Scalea: Intitolata a Francesco Acquaviva la scuola del villaggio di Timboni, in Kenia.
Francesco Acquaviva, bancario di Scalea, è morto lo scorso 19 marzo.
L’edificio scolastico è stato realizzato per la popolazione locale dall’associazione “Drops”, una organizzazione di volontariato siciliana nata a Palermo, operante da 18 anni nel contesto, in particolare per il sostegno a distanza, per le cure mediche pediatriche, con l’impiego di medici locali, e collaborando con le scuole.
Daniele D’anna, fondatore di Drops, ha condiviso momenti di formazione e di lavoro con Francesco Acquaviva e in Kenya presta la sua opera di volontariato durante alcuni periodi dell’anno. L’intitolazione è scaturita dalla volontà da parte di molti colleghi di Francesco, tra questi Marialuigia Tancredi, che ha coordinato le operazioni di raccolta, a contribuire con donazioni in denaro per completare la scuola. Daniele D’anna spiega come è nata questa iniziativa.

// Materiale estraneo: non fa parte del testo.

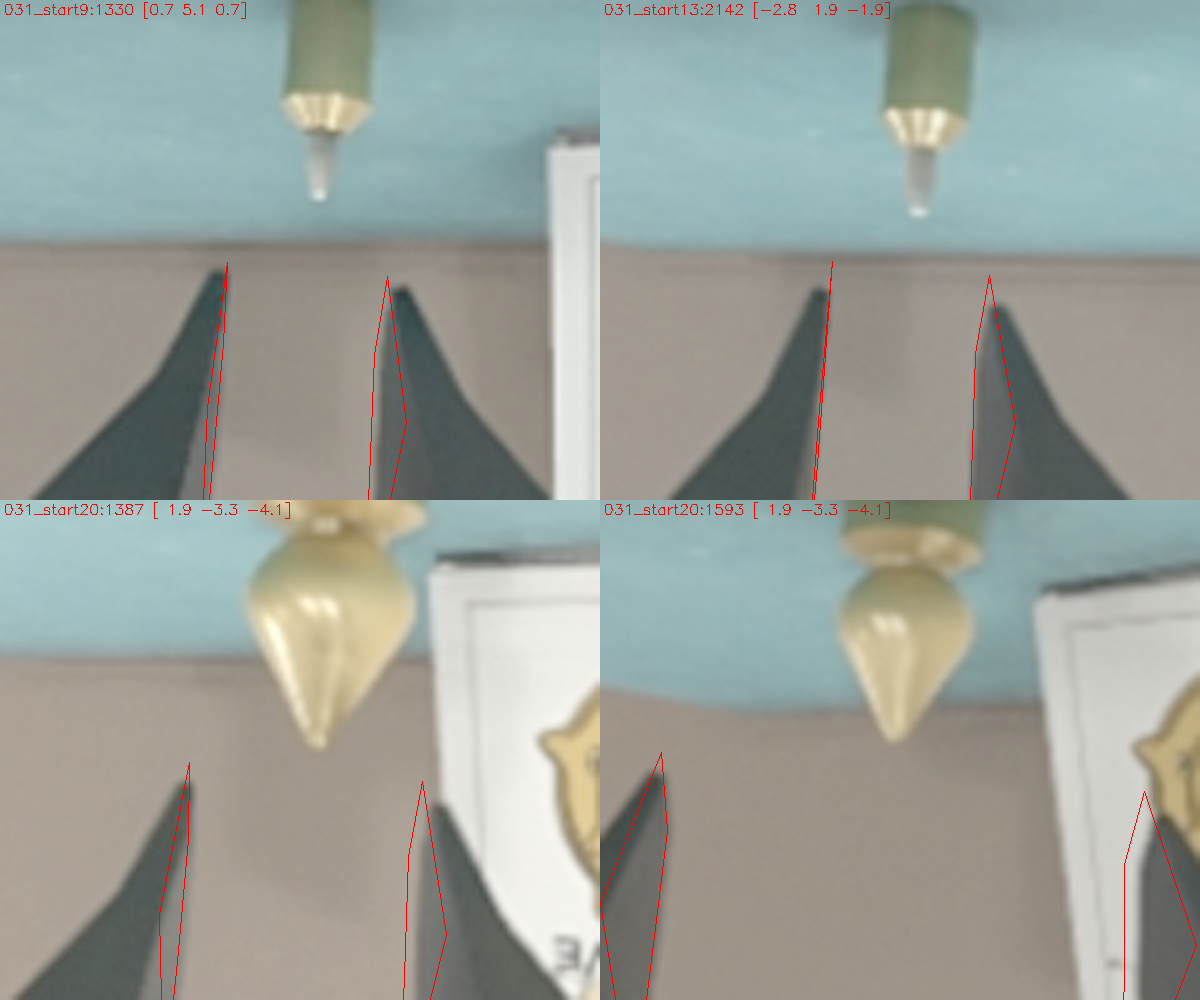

“Ero impegnato in questo progetto al villaggio di Timboni quando tramite amici comuni ho appreso la triste notizia. In breve tempo, mi ha contattato Maria Luigia dicendomi che di comune accordo con altri colleghi e con i famigliari di Francesco volevano fare qualcosa in suo nome e che non era un caso il fatto che io mi trovassi in Africa proprio in quel momento. Per completare la scuola che oggi porta il suo nome servivano dei fondi, in particolare per terminare gli spazi interni e dotarli di infissi e arredi. L’idea era di lavorare per moduli, finendo una classe per volta in base alle somme a disposizione. Alla fine, è stata raccolta una somma sufficiente a completarne quattro, 3 per l’infanzia e una per la prima classe delle elementari, ma durante i lavori è successo qualcosa di molto particolare.
Il Kenya, tra i tanti altri problemi, è un Paese dai tempi burocratici giganteschi. Inoltre, le ditte lavorano solo con deposito e con il pagamento giornaliero della manodopera. Insomma, nessuno lavora sulla parola e, in attesa dei trasferimenti dei bonifici, ho deciso di dare fondo alla cassa dell’organizzazione per far iniziare le opere.
Quando le disponibilità sono terminate e serviva ancora tempo per ricevere i primi soldi raccolti dai colleghi, ho parlato agli operai e ho raccontato loro della motivazione della nostra iniziativa. Questi hanno capito e, sorprendentemente, visto che tra l’altro portano da mangiare a casa solo grazie al salario giornaliero, hanno deciso di continuare a lavorare lo stesso, sulla fiducia.
È una cosa che normalmente non accade. Per cui tra volontari della Drops, proprietari delle ditte e operai c’è stata la condivisione del progetto. In due settimane, lavorando notte e giorno, è stato fatto quel che normalmente qui si fa in due mesi”.